Project Summary
Motivation: Glaucoma is a leading cause of irreversible blindness affecting 3 million patients in the US. About
50% of people with glaucoma are unaware of their condition, and racial and ethnic minority groups are
particularly affected due to a lack of access to affordable ophthalmic care. Glaucoma detection with deep
learning using retinal imaging is promising to provide affordable glaucoma screening to reduce health
disparities, which can be deployed in primary care and pharmacies without needing individuals to visit the more
expensive eye clinics for screening. It remains unclear if existing deep learning models for glaucoma detection
are equitable, and minimal studies have been conducted to develop novel methods to reduce performance
disparities. We hypothesize that more equitable performance in glaucoma detection can be achieved by
developing equity-aware deep learning techniques. We propose new equity-scaled performance metrics of the
area under the receiver operating characteristic curve, sensitivity, and specificity for model equity assessment,
which penalize raw performance metrics with performance variability across identity groups.
Overall Approach: Our models use optical coherence tomography scans and fundus photos to predict
glaucoma diagnosis defined by clinical guidelines. We use six identity attributes: gender, race, ethnicity,
preferred language, marital status, and income level. Our equity-aware models will be compared with standard
models with and without oversampling and transfer learning measured by identity-group specific and equity-
scaled overall accuracy metrics. Aims: (1) Assessing performance equity of existing deep learning
models and developing a fair identity scaling approach. We will quantify the identity-group-specific
performance for the three widely used deep learning models including ResNet, EfficientNet, and Vision
Transformer. We will develop a novel fair identity scaling approach to equalize performance across identity
groups by reweighting the training target function by the error magnitude of each identity group proportionally.
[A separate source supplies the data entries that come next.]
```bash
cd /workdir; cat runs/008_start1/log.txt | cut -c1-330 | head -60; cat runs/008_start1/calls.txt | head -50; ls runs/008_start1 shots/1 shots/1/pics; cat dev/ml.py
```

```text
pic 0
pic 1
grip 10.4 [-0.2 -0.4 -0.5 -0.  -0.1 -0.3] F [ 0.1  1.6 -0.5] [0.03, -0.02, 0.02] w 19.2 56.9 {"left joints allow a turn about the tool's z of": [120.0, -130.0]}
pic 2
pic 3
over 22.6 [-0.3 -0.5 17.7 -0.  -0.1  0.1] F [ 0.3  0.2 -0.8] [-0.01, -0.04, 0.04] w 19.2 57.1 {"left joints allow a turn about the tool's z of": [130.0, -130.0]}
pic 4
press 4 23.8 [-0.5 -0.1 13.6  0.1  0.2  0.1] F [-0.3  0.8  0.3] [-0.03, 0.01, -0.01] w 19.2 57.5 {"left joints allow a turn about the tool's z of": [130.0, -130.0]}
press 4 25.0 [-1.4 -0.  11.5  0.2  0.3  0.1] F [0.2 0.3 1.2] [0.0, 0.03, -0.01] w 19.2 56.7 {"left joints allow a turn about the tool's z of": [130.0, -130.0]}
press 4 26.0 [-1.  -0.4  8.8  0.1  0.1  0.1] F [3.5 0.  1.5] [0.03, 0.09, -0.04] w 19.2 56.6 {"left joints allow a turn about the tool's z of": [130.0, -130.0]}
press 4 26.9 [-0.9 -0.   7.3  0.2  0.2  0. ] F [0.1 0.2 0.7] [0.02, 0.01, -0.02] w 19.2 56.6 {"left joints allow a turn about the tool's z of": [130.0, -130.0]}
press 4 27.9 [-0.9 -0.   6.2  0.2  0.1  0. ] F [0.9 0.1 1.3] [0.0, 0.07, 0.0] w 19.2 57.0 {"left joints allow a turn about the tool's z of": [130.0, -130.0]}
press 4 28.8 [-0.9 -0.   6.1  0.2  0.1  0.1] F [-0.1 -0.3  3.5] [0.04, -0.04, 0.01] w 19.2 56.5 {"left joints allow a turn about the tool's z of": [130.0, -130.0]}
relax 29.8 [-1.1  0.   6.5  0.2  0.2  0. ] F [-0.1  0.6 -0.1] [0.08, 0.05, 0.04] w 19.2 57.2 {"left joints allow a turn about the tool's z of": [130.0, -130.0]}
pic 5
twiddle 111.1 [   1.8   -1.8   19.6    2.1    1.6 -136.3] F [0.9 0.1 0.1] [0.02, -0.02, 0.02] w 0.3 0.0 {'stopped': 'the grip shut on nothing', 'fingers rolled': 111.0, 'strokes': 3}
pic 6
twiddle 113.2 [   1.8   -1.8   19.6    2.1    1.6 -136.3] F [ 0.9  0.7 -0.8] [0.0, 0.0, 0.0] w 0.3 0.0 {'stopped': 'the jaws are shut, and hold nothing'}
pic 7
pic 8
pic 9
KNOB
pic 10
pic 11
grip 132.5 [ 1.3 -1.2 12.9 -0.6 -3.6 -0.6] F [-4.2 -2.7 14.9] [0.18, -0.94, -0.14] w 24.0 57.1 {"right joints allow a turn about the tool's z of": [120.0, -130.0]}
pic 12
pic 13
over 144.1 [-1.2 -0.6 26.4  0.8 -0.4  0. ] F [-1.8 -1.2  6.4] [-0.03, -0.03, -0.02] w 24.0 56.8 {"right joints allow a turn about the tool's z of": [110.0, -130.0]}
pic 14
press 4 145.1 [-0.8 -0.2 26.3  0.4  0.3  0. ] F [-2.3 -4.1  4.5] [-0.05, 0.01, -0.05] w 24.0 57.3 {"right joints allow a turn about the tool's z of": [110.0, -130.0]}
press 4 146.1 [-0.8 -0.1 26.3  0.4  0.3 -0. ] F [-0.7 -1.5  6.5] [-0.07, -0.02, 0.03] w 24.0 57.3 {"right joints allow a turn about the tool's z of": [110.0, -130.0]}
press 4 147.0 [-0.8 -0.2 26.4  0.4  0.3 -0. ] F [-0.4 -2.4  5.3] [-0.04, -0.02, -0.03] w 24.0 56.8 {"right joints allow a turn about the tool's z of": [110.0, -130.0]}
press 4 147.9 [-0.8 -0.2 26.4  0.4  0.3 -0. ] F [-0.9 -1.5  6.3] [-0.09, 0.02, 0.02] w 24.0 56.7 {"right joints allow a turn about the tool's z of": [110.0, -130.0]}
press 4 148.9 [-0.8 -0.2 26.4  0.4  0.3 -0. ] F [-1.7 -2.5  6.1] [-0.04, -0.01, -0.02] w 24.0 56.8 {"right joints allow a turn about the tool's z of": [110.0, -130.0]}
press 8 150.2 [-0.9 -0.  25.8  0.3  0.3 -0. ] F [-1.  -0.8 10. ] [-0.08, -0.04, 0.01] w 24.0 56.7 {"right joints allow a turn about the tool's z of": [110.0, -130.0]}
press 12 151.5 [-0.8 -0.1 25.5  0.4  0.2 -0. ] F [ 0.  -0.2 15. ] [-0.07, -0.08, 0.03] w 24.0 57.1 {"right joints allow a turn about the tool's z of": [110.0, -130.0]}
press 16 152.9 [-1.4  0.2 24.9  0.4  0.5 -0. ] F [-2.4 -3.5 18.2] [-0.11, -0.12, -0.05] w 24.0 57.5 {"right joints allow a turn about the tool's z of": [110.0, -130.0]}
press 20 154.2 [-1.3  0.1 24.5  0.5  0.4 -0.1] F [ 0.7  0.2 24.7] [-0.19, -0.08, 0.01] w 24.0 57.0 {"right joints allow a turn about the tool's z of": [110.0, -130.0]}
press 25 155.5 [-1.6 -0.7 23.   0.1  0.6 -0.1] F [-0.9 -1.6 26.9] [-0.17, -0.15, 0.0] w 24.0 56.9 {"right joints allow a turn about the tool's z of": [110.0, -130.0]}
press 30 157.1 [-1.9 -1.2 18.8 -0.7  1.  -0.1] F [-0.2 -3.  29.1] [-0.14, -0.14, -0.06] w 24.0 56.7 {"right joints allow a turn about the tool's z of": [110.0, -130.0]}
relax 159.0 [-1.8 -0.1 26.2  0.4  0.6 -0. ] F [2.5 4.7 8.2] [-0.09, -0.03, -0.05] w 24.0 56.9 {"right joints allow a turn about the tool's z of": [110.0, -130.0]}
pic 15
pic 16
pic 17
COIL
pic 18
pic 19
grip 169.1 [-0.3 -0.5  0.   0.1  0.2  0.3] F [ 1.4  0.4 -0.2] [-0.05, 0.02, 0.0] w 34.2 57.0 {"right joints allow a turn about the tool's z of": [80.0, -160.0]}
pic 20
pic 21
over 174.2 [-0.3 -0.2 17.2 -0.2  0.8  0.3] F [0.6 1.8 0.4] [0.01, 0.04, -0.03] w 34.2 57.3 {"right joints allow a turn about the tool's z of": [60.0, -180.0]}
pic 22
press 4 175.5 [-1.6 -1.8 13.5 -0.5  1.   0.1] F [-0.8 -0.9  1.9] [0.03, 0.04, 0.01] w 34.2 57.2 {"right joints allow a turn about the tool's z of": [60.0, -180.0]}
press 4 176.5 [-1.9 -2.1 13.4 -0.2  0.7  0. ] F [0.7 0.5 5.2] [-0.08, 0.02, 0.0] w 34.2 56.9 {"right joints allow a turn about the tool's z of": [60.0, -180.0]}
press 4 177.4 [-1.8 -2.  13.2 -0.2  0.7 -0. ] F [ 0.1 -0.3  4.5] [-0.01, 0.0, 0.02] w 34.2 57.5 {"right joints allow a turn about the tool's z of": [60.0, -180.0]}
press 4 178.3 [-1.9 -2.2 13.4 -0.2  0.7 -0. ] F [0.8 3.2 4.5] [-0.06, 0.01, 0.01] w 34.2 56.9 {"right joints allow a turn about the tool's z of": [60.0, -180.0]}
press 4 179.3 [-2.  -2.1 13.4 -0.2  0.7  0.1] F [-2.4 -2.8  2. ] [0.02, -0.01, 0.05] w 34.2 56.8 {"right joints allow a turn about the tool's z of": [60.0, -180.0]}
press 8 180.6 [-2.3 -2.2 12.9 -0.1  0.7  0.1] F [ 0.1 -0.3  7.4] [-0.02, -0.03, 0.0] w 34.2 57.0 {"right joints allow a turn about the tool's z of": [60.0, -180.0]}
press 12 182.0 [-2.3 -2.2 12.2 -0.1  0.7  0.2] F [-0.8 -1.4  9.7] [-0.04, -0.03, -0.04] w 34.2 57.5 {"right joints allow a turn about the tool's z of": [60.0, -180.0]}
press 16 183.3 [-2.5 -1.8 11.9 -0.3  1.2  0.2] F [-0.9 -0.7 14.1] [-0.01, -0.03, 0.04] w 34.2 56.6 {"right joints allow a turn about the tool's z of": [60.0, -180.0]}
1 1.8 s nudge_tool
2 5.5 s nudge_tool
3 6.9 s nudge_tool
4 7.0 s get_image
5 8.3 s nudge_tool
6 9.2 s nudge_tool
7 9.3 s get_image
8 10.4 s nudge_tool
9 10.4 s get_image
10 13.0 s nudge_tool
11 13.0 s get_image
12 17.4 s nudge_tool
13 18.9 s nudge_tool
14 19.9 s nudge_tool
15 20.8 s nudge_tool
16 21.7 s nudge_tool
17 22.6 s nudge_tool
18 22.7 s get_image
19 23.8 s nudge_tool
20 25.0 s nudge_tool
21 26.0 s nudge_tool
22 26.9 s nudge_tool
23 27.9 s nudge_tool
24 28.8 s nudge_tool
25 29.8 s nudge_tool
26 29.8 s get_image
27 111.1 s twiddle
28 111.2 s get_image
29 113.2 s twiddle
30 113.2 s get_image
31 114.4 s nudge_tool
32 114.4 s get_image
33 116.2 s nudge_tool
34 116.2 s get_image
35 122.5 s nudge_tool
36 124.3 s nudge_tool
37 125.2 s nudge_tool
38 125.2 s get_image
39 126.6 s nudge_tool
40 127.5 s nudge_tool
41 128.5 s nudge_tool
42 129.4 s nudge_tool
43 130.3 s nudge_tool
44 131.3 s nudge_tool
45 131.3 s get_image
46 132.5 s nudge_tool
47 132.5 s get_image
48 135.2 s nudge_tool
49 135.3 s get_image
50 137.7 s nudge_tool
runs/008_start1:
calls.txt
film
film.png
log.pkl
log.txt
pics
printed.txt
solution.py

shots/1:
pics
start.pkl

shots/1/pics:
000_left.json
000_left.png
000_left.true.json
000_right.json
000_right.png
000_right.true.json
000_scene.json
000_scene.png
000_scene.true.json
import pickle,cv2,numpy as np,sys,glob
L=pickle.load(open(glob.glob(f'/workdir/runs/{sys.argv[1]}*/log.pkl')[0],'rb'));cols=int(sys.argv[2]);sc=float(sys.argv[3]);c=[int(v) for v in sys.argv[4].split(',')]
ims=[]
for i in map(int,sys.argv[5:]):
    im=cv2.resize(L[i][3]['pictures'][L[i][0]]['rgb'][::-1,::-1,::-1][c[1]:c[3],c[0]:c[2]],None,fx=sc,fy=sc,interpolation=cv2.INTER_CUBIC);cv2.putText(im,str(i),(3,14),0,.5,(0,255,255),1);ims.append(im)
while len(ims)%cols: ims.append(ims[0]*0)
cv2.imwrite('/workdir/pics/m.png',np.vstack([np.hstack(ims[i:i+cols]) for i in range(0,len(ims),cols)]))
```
(2) Developing identity-conditioned generative models to improve data equality for improving
performance equity. We will develop identity-conditioned generative models to synthesize identity-diagnosis-
specific training data. The generated data will be used to equalize the data availability across all identity groups
for training detection models. (3) Developing fair identity normalization models to improve glaucoma
detection equity. We will develop a fair identity normalization technique to equalize the feature importance
across identity groups. We will integrate the three equity-aware approaches to maximize performance equity.
Main Deliverables and Impacts: Our equity-aware deep learning models for automated glaucoma screening
will greatly benefit racial and ethnic minorities and socioeconomically disadvantaged groups. We will release a
large de-identified dataset with 10,000 patients to the public to study medical artificial intelligence equity.